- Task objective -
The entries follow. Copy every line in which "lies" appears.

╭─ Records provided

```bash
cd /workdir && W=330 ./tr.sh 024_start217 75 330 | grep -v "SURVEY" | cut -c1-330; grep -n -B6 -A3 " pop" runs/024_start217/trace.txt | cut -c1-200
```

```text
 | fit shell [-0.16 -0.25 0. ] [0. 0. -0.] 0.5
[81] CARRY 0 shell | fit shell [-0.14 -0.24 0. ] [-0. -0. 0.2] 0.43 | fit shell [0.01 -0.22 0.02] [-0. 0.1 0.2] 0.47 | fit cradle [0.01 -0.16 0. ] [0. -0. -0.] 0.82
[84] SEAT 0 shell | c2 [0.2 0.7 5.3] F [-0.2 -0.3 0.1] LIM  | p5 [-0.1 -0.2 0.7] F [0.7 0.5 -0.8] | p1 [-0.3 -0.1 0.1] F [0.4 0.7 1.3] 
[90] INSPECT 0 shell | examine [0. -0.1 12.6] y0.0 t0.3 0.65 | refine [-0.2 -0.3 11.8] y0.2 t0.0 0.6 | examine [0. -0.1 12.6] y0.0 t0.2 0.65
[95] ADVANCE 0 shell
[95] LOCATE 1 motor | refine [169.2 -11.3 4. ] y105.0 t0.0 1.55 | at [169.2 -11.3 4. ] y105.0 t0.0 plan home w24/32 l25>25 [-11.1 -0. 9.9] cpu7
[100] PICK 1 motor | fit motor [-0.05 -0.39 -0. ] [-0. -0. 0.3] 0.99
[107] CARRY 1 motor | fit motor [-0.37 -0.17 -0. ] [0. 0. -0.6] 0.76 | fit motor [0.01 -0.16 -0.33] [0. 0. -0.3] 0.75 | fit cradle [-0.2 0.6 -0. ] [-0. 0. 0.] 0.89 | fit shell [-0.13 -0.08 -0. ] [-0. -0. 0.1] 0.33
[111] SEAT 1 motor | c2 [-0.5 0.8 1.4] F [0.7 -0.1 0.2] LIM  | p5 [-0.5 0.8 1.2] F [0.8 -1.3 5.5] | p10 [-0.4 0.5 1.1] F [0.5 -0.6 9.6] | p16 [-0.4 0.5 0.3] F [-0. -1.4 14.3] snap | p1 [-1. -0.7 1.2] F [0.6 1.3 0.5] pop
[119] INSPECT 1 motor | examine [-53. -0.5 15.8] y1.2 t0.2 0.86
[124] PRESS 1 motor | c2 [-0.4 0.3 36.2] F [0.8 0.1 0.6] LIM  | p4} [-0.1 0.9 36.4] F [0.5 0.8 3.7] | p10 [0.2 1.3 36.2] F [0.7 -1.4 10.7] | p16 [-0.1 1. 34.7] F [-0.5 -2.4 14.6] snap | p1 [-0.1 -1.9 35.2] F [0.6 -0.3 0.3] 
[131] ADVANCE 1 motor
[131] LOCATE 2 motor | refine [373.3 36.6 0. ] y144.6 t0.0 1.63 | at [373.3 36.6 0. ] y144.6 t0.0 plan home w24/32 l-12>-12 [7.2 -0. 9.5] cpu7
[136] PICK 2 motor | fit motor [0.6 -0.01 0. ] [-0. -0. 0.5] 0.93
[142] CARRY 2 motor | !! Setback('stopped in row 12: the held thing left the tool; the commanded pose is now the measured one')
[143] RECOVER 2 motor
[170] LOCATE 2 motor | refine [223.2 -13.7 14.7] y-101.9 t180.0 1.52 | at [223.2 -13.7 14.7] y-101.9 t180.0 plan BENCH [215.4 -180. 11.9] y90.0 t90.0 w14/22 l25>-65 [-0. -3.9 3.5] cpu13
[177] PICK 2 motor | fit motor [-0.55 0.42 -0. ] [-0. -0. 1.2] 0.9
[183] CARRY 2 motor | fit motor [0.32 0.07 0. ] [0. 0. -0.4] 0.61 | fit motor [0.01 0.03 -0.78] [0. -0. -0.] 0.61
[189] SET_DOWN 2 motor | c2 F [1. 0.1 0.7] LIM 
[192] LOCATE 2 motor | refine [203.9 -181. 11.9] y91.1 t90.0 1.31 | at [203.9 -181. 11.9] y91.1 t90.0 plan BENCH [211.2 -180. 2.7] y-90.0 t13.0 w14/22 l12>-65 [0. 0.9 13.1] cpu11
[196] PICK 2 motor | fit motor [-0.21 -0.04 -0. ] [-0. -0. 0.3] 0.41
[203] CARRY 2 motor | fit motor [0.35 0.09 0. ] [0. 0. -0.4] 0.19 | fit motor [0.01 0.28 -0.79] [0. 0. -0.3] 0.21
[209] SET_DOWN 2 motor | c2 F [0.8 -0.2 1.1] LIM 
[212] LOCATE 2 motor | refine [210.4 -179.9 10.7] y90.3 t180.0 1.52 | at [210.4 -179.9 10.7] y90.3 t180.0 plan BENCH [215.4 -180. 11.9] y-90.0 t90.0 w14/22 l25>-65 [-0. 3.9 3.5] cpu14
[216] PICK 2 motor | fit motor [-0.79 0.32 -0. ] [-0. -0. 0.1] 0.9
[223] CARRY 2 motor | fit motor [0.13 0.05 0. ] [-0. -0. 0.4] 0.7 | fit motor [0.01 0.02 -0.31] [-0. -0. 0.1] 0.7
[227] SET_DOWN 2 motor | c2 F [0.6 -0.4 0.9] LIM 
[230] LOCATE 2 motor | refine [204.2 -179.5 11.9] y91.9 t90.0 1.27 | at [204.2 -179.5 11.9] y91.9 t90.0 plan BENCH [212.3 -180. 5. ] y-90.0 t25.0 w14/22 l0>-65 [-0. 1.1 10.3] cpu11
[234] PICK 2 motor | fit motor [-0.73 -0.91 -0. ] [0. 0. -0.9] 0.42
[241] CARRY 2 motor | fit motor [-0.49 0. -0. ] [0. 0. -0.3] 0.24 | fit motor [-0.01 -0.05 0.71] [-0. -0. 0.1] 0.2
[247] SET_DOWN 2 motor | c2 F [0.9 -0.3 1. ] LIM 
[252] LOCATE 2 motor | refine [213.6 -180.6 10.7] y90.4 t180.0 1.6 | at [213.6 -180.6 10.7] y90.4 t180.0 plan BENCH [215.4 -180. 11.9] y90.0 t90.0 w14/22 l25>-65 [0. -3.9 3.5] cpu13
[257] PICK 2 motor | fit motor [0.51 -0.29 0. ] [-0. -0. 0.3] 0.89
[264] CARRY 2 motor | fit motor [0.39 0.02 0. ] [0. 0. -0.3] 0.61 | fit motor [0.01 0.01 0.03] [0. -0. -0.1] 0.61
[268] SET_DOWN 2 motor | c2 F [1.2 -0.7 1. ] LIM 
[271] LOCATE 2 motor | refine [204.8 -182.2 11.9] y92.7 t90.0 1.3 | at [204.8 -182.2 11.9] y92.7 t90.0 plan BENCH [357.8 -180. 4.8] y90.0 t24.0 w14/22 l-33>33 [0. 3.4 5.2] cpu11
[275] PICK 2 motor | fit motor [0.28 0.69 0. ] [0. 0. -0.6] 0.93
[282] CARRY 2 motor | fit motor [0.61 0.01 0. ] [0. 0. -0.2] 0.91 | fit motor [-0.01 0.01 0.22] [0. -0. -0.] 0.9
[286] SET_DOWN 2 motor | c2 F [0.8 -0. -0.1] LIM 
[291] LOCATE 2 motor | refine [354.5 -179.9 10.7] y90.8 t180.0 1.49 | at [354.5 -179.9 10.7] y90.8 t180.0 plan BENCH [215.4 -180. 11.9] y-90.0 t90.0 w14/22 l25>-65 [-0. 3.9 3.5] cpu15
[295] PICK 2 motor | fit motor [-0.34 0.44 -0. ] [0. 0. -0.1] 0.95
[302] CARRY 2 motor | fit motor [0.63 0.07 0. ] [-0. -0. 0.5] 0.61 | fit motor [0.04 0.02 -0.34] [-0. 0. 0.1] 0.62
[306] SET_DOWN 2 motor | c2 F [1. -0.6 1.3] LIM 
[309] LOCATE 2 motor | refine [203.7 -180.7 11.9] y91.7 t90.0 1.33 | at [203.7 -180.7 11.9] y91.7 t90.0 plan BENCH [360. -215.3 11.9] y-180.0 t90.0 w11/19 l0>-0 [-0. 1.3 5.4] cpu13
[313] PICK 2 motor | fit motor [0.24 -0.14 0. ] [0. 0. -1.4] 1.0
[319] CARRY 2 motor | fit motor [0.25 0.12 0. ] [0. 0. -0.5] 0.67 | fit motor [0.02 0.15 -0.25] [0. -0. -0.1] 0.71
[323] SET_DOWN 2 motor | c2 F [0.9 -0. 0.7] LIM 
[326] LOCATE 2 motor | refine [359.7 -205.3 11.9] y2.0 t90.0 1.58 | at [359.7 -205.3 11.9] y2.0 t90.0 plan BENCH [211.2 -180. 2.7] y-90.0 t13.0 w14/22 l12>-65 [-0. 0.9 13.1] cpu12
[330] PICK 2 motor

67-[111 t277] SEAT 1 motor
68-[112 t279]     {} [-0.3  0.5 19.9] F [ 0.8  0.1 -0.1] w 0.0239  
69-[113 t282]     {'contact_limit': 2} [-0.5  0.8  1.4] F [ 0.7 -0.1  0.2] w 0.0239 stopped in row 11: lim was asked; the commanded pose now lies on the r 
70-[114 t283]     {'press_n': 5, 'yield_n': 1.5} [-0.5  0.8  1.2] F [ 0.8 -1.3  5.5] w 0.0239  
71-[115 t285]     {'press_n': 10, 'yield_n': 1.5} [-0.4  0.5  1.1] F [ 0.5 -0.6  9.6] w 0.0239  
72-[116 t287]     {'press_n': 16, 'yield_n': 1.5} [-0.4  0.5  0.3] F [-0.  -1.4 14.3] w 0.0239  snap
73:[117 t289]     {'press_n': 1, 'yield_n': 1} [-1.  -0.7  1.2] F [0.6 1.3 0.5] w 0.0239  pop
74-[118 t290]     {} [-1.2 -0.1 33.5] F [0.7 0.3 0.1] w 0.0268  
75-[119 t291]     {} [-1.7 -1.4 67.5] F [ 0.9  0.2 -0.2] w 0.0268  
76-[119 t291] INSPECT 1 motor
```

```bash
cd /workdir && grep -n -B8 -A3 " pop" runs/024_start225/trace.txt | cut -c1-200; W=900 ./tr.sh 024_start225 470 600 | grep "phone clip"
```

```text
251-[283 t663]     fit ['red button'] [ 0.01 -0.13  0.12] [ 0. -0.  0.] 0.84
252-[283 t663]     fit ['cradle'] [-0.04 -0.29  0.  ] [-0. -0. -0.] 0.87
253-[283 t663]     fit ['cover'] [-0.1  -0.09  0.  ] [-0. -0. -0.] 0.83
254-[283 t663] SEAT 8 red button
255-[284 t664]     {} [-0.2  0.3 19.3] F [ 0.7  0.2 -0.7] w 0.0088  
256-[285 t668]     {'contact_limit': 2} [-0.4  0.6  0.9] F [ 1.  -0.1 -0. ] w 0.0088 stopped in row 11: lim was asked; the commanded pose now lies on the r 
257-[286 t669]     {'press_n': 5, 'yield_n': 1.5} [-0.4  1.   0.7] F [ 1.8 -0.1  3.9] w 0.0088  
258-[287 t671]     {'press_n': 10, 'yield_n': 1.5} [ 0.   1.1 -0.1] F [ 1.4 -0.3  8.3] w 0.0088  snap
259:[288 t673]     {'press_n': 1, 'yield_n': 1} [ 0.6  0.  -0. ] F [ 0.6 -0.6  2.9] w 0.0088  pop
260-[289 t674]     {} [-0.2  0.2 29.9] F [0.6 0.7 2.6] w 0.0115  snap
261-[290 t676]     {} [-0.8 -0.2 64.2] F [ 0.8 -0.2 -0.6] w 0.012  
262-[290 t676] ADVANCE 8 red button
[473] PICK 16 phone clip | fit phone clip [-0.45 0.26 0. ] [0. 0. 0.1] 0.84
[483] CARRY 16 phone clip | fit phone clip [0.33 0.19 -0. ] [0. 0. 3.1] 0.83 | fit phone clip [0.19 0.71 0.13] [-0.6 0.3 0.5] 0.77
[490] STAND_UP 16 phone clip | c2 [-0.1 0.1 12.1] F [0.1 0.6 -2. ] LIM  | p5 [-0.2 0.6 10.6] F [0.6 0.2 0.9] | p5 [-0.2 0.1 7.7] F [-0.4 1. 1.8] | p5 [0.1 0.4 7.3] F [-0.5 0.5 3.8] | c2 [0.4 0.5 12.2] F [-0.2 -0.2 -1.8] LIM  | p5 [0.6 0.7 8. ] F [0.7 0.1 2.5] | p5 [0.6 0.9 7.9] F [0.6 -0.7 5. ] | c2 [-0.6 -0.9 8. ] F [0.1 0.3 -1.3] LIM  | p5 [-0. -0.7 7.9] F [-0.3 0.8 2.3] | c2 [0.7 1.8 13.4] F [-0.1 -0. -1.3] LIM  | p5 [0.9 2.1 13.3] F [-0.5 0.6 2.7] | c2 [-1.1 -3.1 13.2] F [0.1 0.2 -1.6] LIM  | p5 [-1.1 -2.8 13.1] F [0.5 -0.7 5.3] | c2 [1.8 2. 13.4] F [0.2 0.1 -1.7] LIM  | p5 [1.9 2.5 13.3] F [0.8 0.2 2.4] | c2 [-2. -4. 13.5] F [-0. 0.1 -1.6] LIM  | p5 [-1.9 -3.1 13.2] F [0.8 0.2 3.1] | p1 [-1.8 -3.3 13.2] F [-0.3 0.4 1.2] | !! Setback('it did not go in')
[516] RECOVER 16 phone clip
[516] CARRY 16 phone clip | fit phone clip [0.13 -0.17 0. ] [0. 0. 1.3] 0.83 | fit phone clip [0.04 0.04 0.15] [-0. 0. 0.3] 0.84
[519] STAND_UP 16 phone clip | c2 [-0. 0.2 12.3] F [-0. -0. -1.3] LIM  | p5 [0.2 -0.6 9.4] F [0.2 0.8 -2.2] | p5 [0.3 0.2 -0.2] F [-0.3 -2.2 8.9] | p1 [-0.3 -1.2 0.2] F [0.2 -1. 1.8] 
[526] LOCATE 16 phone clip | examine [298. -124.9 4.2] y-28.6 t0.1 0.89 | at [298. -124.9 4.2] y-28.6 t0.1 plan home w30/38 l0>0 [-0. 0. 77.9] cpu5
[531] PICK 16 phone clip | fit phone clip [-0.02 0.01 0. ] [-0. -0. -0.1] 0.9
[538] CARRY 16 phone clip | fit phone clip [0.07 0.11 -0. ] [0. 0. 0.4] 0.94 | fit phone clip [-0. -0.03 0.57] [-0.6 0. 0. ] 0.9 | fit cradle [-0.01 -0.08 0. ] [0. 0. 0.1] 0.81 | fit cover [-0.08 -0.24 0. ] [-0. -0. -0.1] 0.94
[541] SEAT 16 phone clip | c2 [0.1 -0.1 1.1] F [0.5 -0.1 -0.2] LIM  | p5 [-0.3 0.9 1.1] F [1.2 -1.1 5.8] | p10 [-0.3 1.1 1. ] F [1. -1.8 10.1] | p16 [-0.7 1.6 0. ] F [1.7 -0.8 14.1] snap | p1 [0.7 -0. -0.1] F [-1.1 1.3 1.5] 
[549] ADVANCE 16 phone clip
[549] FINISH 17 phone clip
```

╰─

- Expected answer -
69-[113 t282]     {'contact_limit': 2} [-0.5  0.8  1.4] F [ 0.7 -0.1  0.2] w 0.0239 stopped in row 11: lim was asked; the commanded pose now lies on the r 
256-[285 t668]     {'contact_limit': 2} [-0.4  0.6  0.9] F [ 1.  -0.1 -0. ] w 0.0088 stopped in row 11: lim was asked; the commanded pose now lies on the r 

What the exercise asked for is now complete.